Reminder: several Bakken-related companies will be reporting earnings today, mostly after market close.

Denbury reports: Denbury Resources Inc. today announced adjusted net income (a non-GAAP measure)(1) of $151 million for the second quarter of 2013, or $0.41 per diluted share. Second quarter of 2013 net income (the GAAP measure) was $130 million, or $0.35 per diluted share, on record high quarterly revenues of $645 million. Investors must be pleased: the stock is up almost 5% in pre-market trading. Earnings beat by 6 cents.

The demise of Newsweek: I completely lost the bubble on this one. I've written about Newsweek before.
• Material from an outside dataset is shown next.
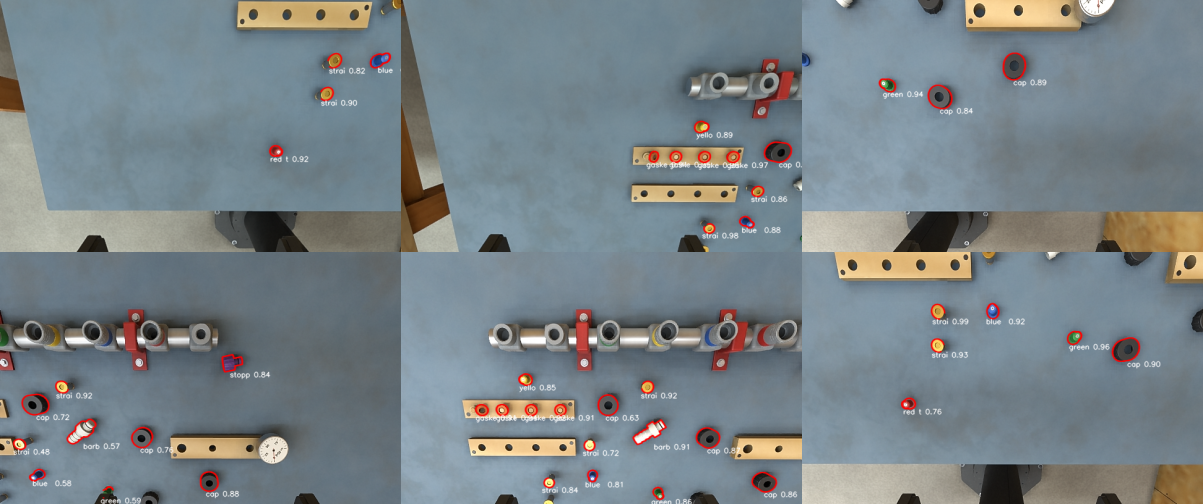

It looks like this is, finally, the end of Newsweek. A long, long, 3-page article on how it happened in The New York Times.  Regardless of what digital did to Newsweek,  I always felt that its content did them in.

I received a very nice comment from a reader regarding China. As you all know, there is a very close relationship between China and Canada; many Chinese have emigrated to Canada over the years. Recently, the reader's Canadian cousin visited Canada with a friend who had lived and worked in China for many years. They toured much of the country by automobile, noting that gasoline prices were similar to those in Canada, that is, about 25% higher than in the US -- that is, very high gasoline prices. Unlike in America, where it is not uncommon for folks to complain about the high price of gasoline when filling up, the Chinese seemed to be happy they could travel on their own, and the price of gasoline was simply not an issue. And the roads? Four- and six-lane highways, including miles and miles of elevated highways (bridges) over agricultural land to minimize loss of farming land. A very nice note, confirming my thoughts about the Chinese economy.

By the way, did you all notice the recent article that China is considering relaxing its one-child law? They wouldn't be doing that if they didn't think the economy could support two-child families. They are probably hoping to increase the number of daughters; the male-female ratio is way out of line.